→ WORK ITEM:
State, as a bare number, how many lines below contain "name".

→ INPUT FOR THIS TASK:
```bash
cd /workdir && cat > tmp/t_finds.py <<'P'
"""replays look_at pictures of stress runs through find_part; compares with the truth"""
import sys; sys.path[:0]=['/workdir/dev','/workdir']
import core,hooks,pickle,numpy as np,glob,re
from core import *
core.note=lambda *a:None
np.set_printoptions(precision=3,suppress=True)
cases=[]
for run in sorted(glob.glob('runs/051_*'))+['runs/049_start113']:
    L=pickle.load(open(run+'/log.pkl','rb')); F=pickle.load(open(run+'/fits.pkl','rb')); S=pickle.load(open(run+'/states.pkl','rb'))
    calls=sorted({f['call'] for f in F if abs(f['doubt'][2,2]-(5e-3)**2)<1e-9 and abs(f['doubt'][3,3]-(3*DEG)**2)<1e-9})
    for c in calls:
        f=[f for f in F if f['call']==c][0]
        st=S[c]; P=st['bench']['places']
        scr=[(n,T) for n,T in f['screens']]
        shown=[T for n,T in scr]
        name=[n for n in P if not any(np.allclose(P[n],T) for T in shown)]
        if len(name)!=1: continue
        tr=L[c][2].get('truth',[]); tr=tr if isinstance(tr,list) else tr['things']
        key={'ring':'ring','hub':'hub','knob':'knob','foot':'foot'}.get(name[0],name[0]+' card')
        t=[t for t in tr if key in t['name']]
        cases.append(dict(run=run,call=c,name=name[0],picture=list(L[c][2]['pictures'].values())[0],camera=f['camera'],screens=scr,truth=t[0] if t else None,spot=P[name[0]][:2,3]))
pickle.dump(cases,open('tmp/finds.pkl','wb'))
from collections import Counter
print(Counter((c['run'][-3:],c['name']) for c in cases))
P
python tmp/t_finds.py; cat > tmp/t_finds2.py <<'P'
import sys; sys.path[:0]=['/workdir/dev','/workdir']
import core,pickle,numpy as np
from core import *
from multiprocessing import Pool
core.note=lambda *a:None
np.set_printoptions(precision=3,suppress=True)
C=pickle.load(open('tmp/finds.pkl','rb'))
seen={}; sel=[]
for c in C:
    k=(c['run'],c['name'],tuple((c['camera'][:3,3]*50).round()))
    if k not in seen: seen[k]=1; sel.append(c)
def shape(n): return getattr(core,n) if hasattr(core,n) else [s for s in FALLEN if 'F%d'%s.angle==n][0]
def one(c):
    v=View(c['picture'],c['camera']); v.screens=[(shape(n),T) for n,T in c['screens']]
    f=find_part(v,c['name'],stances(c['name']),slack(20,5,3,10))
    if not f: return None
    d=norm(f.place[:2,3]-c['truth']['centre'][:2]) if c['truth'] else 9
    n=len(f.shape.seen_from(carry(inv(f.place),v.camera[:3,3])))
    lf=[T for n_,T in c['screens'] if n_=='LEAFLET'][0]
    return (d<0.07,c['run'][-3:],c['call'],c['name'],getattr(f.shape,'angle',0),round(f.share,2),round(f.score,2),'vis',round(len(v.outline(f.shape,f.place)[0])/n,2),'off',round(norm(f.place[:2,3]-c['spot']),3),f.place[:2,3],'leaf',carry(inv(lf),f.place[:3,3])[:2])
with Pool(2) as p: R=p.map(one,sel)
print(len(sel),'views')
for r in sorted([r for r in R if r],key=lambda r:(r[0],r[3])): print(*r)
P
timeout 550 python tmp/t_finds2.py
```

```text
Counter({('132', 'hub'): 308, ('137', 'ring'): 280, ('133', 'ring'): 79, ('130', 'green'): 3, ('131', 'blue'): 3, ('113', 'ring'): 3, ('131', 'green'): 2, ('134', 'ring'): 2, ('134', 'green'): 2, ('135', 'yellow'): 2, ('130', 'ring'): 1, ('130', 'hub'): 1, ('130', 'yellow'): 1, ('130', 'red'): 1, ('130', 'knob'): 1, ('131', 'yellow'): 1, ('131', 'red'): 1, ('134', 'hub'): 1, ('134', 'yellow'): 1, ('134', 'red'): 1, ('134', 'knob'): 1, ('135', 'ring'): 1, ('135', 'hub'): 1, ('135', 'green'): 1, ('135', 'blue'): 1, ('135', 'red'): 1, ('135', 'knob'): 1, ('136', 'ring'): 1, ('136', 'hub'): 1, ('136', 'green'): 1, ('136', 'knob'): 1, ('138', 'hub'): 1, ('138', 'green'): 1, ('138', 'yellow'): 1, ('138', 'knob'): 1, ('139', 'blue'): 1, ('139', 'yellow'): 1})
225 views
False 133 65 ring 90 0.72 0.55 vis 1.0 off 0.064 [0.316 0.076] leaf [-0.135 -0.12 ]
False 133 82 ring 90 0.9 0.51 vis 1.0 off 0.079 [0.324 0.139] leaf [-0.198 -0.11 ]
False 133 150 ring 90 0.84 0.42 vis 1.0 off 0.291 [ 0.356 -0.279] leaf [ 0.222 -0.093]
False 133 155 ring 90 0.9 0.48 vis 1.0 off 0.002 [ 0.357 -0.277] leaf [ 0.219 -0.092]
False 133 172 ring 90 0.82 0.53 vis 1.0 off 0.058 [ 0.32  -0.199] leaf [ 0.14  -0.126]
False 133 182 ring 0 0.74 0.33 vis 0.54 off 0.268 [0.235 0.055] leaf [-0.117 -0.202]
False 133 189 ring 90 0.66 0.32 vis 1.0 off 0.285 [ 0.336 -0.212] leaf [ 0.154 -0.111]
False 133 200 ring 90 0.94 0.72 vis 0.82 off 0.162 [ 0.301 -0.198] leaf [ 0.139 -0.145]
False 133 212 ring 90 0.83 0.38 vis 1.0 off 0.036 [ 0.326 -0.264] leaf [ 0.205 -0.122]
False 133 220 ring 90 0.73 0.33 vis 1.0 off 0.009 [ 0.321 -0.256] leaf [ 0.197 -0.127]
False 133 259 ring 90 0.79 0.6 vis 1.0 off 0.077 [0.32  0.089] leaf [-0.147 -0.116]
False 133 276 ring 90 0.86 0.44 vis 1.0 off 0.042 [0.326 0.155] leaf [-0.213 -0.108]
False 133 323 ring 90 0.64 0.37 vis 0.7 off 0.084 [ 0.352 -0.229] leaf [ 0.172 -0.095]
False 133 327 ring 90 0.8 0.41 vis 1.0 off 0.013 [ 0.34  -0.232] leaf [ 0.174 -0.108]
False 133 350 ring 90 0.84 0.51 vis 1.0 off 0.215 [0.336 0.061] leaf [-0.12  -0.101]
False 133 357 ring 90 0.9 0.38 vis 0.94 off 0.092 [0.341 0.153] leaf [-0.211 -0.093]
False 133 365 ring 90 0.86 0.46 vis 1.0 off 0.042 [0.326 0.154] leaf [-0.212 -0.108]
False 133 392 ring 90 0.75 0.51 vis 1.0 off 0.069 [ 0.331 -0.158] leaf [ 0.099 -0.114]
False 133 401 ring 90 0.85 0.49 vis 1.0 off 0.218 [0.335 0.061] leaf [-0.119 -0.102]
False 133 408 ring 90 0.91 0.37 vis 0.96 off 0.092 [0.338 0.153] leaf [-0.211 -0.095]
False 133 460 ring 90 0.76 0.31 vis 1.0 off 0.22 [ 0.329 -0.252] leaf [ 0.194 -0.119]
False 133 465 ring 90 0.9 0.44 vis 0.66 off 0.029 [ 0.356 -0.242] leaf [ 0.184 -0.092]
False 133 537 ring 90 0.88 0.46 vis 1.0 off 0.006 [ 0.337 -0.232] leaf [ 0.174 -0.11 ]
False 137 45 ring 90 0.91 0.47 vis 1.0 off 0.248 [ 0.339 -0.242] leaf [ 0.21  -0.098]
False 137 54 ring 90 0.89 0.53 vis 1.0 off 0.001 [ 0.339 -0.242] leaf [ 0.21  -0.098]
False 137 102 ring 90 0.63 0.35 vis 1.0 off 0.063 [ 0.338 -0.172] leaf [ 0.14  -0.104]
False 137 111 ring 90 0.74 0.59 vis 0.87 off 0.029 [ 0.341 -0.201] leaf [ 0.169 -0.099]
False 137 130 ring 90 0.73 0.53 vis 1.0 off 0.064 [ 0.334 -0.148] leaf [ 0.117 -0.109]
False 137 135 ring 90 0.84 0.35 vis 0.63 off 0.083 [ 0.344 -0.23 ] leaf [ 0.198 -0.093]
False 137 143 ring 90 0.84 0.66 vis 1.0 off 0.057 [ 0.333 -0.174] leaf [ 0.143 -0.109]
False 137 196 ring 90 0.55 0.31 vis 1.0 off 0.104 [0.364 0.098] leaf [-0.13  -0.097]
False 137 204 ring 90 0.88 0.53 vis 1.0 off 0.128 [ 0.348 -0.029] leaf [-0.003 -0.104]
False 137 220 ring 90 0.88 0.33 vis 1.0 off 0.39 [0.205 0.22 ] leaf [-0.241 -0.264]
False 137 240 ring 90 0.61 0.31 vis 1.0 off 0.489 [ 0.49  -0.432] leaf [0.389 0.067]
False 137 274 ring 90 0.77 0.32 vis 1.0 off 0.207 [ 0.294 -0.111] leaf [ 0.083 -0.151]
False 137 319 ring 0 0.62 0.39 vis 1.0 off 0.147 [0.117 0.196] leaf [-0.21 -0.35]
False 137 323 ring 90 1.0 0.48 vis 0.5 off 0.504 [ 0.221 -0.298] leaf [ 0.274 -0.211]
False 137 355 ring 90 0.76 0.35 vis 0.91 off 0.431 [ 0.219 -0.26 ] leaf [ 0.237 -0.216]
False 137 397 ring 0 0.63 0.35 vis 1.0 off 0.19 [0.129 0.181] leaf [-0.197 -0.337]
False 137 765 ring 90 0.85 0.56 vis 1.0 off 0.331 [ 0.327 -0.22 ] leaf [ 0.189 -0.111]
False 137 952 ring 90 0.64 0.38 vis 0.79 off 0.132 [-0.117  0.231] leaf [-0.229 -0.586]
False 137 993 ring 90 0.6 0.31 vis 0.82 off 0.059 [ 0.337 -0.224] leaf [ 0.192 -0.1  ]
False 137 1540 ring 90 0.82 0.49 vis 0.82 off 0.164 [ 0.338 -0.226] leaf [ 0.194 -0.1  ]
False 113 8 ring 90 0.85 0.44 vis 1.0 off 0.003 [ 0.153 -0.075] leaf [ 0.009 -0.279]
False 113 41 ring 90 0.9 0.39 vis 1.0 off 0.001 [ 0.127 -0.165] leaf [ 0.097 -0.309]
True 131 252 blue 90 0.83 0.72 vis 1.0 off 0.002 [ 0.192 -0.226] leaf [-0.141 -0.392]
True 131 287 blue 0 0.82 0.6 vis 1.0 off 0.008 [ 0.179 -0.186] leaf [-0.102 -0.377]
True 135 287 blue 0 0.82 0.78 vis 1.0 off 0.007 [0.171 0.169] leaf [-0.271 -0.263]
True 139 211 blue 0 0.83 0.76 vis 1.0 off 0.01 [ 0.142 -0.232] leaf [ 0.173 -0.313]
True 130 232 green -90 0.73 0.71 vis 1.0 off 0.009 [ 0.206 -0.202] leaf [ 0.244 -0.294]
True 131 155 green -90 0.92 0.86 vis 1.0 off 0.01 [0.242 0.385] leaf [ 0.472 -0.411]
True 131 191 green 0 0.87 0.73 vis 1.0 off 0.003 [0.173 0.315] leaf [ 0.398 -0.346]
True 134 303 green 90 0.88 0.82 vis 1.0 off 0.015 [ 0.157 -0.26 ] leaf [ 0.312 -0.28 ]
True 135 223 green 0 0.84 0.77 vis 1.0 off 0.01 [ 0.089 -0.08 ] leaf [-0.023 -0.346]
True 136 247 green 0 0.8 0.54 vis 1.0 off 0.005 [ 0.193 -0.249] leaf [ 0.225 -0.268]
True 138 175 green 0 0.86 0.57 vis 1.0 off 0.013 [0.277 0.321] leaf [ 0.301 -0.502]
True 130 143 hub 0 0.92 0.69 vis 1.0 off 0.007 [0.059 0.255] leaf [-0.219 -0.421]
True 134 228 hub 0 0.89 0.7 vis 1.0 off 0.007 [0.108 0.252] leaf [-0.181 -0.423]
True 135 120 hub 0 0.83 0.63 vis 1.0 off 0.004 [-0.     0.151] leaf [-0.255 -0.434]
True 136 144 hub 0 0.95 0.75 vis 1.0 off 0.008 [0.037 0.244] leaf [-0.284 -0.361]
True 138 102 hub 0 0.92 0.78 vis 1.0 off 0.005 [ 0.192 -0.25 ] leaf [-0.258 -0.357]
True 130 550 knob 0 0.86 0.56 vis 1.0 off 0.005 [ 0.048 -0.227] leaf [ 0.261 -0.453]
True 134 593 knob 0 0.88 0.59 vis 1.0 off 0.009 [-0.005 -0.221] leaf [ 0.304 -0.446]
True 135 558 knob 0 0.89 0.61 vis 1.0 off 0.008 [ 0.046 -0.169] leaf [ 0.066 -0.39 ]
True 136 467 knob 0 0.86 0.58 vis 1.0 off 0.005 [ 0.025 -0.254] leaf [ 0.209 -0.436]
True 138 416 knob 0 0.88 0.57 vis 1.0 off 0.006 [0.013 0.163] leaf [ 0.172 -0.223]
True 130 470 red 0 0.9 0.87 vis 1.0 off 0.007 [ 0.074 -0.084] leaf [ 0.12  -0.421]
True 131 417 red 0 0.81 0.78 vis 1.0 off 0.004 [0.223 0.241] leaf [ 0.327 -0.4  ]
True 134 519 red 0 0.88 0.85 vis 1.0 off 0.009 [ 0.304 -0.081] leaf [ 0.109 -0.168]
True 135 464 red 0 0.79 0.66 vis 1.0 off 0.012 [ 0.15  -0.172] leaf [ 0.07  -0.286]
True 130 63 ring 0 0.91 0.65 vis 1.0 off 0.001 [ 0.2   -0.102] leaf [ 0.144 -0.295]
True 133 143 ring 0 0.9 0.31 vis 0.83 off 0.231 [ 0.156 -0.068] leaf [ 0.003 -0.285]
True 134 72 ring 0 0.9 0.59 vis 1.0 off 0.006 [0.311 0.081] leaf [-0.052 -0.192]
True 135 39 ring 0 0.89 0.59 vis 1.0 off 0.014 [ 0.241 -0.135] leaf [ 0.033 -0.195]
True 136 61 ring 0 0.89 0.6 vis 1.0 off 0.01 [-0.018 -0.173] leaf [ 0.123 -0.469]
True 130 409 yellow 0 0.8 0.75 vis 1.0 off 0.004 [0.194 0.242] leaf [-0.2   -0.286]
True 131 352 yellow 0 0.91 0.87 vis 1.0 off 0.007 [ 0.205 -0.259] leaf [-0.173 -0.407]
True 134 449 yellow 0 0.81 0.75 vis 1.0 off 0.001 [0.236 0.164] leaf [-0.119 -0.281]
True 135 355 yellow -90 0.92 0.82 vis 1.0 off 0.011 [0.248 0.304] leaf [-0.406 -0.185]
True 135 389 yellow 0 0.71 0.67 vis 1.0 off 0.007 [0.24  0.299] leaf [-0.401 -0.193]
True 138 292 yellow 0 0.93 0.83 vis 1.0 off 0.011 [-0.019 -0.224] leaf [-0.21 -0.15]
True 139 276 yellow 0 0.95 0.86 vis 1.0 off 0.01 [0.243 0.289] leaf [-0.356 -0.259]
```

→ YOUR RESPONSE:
9